Gore won even if one doesn’t count the 15,000-25,000 votes that
USA Today estimated he lost because of illegally designed
“butterfly ballots”, or the hundreds of predominantly African-
American voters who were falsely identified by the state as
felons and turned away from the polls.
Gore won even if there’s no adjustment for George Bush’s windfall
of about 290 votes from improperly counted military absentee
ballots where lax standards were applied to Republican counties
and strict standards to Democratic ones, a violation of fairness
reported earlier by the Washington Post and the New York Times.
Put differently, George Bush was not the choice of Florida’s
voters anymore than he was the choice of the American people who
cast a half million more ballots for Gore than Bush nation-wide.
The spin
Yet, possibly for reasons of “patriotism” in this time of crisis,
the news organisations that financed the Florida ballot study
structured their stories on the ballot review to indicate that
Bush was the legitimate winner, with headlines such as “Florida
Recounts Would Have Favored Bush” (Washington Post, November 12,
2001).
Post media critic Howard Kurtz took the spin one cycle further
with a story headlined, “George W. Bush, Now More Than Ever”, in
which Kurtz ridiculed as “conspiracy theorists” those who thought
Gore had won.
“The conspiracy theorists have been out in force, convinced that
the media were covering up the Florida election results to
protect President Bush”, Kurtz wrote. “That gets put to rest
today, with the finding by eight news organizations that Bush
would have beaten Gore under both of the recount plans being
considered at the time.”
Kurtz also mocked those who believed that winning an election
fairly, based on the will of the voters, was important in a
democracy. “Now the question is: How many people still care about
the election deadlock that last fall felt like the story of the
century — and now faintly echoes like some distant Civil War
battle?” he wrote.
In other words, the elite media’s judgment is in: “Bush won, get
over it.” Only “Gore partisans” — as both the Washington Post and
the New York Times called critics of the official Florida
election tallies — would insist on looking at the fine print.

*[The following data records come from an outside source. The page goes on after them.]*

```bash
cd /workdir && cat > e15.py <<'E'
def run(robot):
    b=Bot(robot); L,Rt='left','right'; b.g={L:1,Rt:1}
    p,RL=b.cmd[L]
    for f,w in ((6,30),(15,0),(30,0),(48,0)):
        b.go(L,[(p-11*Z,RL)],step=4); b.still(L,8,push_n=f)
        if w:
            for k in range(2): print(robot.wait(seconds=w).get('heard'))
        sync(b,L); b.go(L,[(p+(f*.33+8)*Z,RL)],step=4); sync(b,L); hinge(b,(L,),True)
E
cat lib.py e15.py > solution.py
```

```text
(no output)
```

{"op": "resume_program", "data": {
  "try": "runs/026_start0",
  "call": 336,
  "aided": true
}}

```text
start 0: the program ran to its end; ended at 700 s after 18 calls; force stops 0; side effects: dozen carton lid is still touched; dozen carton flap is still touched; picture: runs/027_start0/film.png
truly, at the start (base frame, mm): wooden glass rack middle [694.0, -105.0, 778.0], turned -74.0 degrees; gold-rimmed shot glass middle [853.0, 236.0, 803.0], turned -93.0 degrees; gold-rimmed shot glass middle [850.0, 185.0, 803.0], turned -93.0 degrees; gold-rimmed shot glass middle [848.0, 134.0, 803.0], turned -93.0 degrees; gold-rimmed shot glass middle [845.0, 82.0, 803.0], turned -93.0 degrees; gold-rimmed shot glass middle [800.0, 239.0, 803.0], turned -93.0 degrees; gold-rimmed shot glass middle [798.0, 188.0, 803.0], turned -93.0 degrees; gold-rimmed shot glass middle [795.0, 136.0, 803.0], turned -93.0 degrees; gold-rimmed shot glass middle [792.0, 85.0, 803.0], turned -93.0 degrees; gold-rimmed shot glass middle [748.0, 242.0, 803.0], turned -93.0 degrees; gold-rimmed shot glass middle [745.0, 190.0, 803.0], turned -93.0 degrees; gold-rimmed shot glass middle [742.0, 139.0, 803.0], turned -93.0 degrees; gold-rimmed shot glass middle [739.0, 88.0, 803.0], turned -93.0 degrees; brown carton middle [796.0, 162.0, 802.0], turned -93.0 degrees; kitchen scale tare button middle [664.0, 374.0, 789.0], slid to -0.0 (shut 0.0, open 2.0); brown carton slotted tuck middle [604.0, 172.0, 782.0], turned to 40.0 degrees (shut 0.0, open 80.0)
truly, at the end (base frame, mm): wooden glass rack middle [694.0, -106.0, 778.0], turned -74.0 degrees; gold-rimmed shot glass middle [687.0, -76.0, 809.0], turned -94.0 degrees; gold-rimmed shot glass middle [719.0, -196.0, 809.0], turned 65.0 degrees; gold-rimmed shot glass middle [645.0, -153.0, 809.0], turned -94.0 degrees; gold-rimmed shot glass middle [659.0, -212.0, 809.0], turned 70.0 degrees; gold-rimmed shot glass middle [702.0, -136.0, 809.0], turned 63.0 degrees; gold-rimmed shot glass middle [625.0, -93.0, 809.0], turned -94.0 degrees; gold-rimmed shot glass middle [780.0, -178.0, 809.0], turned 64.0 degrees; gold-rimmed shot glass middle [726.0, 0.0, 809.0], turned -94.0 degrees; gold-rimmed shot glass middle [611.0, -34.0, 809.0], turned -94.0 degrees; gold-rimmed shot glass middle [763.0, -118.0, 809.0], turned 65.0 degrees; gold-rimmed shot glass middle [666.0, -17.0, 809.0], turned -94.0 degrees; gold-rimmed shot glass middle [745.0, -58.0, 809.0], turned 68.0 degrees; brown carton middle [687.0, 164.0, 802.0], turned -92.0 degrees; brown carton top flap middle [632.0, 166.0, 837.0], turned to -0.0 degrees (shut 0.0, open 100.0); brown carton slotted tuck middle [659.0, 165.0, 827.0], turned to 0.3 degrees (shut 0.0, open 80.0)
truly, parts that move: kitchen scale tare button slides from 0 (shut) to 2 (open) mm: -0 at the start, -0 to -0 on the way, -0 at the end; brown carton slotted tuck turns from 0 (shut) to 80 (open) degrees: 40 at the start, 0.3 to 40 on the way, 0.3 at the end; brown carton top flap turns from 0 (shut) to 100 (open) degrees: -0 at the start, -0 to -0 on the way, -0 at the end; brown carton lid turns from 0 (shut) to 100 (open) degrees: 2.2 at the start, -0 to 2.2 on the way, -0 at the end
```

While that was the tone of coverage in these leading news
outlets, it’s still a bit jarring to go outside the articles and
read the actual results of the state-wide review of 175,010
disputed ballots.
“Full Review Favors Gore”, the Washington Post said in a box on
page 10, showing that under all standards applied to the ballots,
Gore came out on top. The New York Times’ graphic revealed the
same outcome.
This core finding of Gore’s Florida victory in the unofficial
ballot recount might surprise many readers who skimmed only the
headlines and the top paragraphs of the articles. The headlines
and leads highlighted hypothetical, partial recounts that
supposedly favoured Bush.
Buried deeper in the stories or referenced in subheads was the
fact that the new recount determined that Gore was the winner
state-wide, even ignoring the “butterfly ballot” and other
irregularities that cost him thousands of ballots.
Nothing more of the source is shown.